For the moment, the infant Jesus seems to be the wellspring of her hope and strength, a symbiosis that, in encouraging her, helps her protect him. But she comes to falter, and both Joseph and she keep stopping, and, when they arrive at Saïs, there is very little life in them, and the city frightens Mary.
They face repeated insult and rejection, but we, of course, know what blessing there would be in receiving this couple and their child. They must, as we are, be reminded of the difficulty of finding shelter in Bethlehem, but the situation seems even worse, as two short and highly poignant utterances of Mary’s make clear. First:
Mes pieds de sang teignent la terre.
Then:
Jésus va mourir ... c'en est fait:
Mon sein tari n’a plus de lait.
When Joseph rebukes those who reject them for the second time, he asks Mary to join him in calling out for shelter. She does so, but she first reminds us of the words that the shepherds said to them:
Hélas! nous aurons à souffrir
Partout l’insulte et l’avanie.
When, however, she feels that she will collapse, their voices are received by welcome, their needs are met by the head of the Ishmaelite household, and he and Joseph even turn to talking business plans to work together in the carpentry business before a trio played on a harp and two flutes soothes them. They have found blessing and a home with people who recognize a kinship.
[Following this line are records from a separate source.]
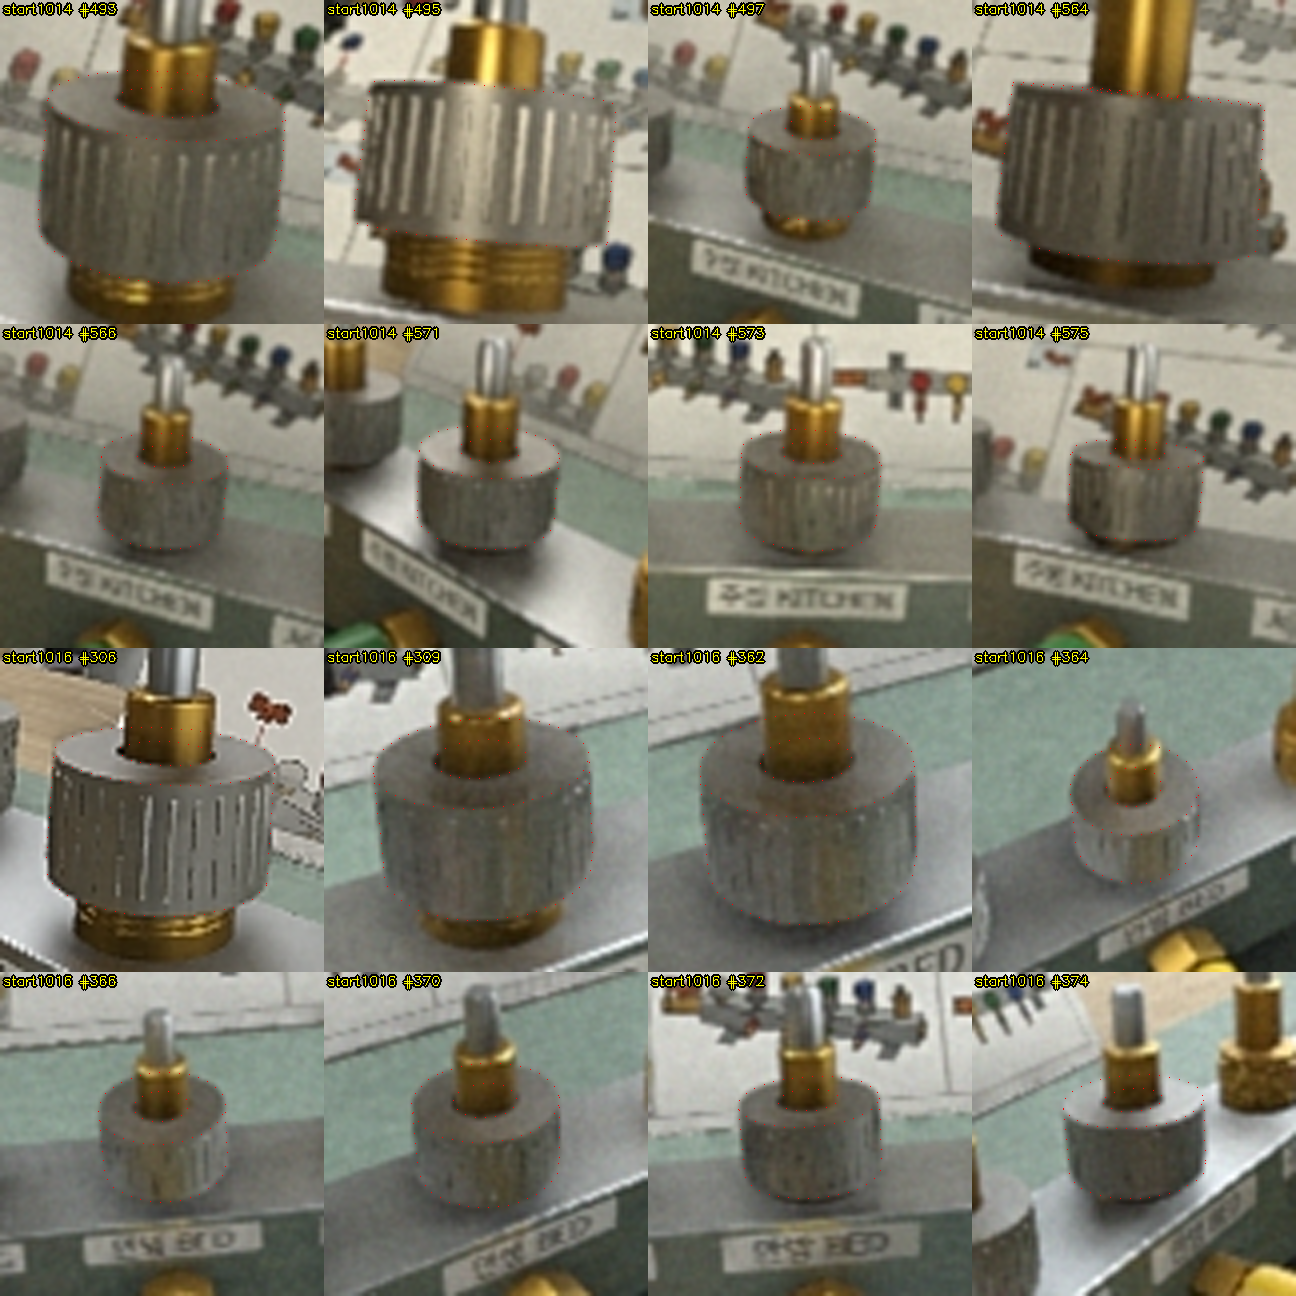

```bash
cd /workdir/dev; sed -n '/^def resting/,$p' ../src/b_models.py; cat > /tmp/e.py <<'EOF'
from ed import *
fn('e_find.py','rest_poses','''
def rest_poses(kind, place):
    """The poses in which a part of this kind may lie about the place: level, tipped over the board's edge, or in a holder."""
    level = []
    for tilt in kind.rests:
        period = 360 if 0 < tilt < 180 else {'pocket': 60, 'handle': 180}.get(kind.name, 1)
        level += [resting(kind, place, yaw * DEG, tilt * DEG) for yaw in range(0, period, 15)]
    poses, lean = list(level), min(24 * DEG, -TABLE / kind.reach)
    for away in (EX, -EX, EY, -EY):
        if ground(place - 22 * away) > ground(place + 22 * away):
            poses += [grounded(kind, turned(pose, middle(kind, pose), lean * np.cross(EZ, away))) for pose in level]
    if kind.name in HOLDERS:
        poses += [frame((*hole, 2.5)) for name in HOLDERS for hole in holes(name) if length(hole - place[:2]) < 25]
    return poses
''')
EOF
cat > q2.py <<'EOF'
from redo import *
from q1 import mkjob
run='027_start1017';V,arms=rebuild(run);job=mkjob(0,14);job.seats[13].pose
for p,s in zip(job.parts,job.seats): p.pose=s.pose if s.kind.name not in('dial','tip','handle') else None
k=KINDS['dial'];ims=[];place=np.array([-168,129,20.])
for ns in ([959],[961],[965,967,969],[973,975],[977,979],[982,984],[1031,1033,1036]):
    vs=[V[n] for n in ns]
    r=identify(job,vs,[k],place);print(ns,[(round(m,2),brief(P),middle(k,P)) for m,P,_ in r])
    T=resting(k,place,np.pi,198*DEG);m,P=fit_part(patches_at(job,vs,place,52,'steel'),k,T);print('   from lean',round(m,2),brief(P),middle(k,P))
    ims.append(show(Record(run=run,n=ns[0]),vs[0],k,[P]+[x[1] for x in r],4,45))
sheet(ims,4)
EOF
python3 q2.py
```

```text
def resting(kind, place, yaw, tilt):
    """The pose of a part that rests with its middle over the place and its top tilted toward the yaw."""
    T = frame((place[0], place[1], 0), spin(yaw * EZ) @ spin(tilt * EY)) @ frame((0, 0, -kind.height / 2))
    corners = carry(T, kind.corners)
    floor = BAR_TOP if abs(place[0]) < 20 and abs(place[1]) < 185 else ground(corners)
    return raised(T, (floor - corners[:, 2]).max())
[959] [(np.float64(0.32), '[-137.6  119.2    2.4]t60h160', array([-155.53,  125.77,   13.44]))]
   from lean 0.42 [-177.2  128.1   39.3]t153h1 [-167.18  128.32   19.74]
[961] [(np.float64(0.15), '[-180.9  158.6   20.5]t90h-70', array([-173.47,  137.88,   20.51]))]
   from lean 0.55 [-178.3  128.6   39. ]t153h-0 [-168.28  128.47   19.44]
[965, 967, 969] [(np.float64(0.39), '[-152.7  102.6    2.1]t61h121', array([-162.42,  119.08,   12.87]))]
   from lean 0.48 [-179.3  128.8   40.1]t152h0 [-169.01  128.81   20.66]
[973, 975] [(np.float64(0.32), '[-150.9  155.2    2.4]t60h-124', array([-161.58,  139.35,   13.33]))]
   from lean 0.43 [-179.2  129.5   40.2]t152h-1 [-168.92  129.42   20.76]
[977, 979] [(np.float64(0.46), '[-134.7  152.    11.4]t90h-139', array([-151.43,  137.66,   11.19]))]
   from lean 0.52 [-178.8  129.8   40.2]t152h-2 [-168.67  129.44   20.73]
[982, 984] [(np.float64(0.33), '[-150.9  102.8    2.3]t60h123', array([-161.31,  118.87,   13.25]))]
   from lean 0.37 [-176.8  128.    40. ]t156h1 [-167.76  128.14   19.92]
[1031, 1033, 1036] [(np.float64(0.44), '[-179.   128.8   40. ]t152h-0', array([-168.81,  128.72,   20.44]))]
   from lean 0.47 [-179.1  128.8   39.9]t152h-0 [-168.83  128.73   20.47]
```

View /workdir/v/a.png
And so the trio leads into a blessing for them for the night, to which Mary and Joseph are able to respond with grateful thanks and an expression of feeling more calm and less tortured:
Déjà ma peine amère
Semble s’enfuir, s’évanouir.
Plus d’alarmes.
And so the piece is nearly over, except that there is another period of angelic singing, which ends in asking for our response, after the narrator has told how they stay ten years, during which Jesus flourishes and becomes strong in the qualities with which we associate him, wisdom, tenderness and a sweet nature.
The narrator very briefly talks of Jesus then returning to his place of birth, and to the work of mission and sacrifice that he begins there, and then, with the chorus (in this performance, with the voices ending with a most affecting pianissimo), puts this quiet challenge, through himself, to us:
Ô mon âme, pour toi que reste-t-il à faire,
Qu’à briser ton orgueil devant un tel mystère!
Ô mon coeur, emplis-toi du grave et pur amour
Qu'il seul peut nous ouvrir le céleste séjour.
All in all, a piece that, as I have hope that I have shown, balances the elements of the flight into Egypt and provides a perfect piece for Christmas.